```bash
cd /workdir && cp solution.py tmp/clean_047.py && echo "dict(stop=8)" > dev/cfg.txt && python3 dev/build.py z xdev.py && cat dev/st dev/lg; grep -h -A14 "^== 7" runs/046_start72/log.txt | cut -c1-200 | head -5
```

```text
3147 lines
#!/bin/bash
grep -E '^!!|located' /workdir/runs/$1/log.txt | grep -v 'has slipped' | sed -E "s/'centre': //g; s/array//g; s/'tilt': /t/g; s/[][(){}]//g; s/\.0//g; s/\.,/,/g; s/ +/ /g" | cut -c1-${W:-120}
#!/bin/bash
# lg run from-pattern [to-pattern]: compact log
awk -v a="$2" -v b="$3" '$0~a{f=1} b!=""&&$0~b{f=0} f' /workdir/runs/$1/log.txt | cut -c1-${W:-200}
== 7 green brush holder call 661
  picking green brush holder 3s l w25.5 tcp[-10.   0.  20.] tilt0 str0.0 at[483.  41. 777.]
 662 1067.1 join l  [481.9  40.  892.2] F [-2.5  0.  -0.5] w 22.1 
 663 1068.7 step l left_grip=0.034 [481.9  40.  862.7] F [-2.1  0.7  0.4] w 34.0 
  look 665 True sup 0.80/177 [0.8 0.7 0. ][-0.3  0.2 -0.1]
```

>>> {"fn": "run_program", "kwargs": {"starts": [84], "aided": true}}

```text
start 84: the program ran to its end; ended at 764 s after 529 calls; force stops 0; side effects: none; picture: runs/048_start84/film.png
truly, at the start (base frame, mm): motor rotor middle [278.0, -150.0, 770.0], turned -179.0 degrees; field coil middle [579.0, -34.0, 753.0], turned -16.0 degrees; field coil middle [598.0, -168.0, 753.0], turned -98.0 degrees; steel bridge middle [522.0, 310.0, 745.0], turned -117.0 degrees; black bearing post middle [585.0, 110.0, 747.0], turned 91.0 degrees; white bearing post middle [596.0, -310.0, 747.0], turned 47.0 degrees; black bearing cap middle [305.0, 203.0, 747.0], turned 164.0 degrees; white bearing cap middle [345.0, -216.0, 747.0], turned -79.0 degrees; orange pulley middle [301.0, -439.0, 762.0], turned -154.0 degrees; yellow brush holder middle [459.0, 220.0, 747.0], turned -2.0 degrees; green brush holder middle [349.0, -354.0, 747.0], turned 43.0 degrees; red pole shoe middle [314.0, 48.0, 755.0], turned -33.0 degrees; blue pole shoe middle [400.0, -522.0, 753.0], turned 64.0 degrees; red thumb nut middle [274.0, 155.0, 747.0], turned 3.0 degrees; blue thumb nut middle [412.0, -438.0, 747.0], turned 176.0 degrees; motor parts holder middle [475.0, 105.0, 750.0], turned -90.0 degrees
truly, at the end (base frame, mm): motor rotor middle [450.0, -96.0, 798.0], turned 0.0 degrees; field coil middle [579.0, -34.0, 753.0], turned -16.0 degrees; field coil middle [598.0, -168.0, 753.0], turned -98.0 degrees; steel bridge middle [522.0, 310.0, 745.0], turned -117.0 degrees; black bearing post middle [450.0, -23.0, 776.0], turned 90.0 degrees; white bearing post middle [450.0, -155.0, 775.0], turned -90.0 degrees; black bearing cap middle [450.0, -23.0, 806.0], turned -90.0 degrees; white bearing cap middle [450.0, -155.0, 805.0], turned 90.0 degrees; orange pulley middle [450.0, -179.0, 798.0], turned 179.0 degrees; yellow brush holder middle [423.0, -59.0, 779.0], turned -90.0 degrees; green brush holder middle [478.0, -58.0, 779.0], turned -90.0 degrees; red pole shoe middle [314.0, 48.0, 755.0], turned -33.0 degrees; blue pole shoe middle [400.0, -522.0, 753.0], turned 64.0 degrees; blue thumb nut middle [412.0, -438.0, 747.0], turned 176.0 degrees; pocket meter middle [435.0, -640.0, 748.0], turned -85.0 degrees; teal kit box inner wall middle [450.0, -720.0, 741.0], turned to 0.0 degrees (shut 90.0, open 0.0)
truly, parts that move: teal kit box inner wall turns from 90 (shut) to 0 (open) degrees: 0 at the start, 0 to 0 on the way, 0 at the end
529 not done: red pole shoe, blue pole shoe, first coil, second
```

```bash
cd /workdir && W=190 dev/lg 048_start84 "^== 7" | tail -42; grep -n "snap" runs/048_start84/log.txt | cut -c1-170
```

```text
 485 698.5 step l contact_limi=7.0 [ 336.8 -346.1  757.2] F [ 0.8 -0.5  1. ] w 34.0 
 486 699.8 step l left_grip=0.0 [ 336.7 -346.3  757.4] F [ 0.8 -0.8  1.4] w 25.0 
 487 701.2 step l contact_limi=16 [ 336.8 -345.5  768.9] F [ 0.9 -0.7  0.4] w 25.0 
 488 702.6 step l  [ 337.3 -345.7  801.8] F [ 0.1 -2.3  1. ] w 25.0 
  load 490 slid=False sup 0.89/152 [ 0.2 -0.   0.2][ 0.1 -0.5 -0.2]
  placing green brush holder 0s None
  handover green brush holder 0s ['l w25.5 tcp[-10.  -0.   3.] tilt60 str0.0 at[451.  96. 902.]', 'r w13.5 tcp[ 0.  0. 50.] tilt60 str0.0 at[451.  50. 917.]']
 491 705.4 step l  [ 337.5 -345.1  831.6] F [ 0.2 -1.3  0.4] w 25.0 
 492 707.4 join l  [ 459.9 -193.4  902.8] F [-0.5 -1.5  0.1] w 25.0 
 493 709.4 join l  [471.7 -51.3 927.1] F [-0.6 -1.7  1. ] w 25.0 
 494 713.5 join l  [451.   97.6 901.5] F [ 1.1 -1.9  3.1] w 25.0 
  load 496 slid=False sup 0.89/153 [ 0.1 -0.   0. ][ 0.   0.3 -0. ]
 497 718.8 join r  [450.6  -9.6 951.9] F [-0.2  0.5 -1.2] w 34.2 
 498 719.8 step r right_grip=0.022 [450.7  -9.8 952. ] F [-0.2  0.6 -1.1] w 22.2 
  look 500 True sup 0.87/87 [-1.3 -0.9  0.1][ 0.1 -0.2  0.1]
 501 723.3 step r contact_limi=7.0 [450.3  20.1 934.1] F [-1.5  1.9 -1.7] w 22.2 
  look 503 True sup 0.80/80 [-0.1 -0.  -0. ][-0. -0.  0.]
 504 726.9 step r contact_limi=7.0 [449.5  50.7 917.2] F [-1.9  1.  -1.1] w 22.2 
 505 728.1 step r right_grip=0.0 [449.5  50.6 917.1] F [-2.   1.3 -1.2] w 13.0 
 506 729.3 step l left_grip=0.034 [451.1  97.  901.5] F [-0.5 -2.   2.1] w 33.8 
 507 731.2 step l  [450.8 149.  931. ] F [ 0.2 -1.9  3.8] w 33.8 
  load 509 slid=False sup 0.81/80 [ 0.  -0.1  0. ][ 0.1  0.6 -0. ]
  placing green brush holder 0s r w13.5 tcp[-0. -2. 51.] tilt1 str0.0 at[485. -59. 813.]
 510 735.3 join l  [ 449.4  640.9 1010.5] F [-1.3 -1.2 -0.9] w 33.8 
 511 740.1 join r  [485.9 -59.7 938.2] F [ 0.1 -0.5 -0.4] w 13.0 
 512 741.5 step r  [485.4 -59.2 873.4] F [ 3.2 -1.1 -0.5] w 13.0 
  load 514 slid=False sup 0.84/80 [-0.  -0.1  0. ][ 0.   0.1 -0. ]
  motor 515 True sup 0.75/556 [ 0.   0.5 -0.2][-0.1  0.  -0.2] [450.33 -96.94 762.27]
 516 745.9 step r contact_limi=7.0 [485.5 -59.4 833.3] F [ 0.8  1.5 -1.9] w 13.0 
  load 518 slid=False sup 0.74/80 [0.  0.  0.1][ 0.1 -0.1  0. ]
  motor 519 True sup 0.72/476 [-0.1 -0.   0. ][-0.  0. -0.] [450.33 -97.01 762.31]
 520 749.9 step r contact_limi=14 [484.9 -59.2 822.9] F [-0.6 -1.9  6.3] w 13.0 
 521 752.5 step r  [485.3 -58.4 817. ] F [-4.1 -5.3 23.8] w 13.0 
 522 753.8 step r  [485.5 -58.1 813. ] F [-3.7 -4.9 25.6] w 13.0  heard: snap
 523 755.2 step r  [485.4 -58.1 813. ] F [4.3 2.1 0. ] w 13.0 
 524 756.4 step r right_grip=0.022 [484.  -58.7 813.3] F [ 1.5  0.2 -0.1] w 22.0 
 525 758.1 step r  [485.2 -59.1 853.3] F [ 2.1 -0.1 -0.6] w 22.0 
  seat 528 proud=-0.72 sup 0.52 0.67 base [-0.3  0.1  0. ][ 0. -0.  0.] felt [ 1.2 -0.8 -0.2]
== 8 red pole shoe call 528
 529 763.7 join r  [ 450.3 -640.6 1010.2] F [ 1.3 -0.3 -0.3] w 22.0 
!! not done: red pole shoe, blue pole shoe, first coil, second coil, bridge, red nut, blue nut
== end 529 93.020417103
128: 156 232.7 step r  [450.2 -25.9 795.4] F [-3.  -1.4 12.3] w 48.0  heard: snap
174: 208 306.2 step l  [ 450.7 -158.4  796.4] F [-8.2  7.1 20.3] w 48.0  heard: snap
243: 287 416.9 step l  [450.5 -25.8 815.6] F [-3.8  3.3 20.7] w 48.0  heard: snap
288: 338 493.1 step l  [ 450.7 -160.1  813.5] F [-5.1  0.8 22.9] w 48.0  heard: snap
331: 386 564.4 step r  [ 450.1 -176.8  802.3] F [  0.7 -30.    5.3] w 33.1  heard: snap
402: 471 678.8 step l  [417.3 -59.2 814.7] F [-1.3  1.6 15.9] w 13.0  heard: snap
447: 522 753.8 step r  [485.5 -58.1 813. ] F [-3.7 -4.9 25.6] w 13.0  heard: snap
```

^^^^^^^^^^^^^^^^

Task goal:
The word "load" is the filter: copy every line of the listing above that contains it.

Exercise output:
  load 490 slid=False sup 0.89/152 [ 0.2 -0.   0.2][ 0.1 -0.5 -0.2]
  load 496 slid=False sup 0.89/153 [ 0.1 -0.   0. ][ 0.   0.3 -0. ]
  load 509 slid=False sup 0.81/80 [ 0.  -0.1  0. ][ 0.1  0.6 -0. ]
  load 514 slid=False sup 0.84/80 [-0.  -0.1  0. ][ 0.   0.1 -0. ]
  load 518 slid=False sup 0.74/80 [0.  0.  0.1][ 0.1 -0.1  0. ]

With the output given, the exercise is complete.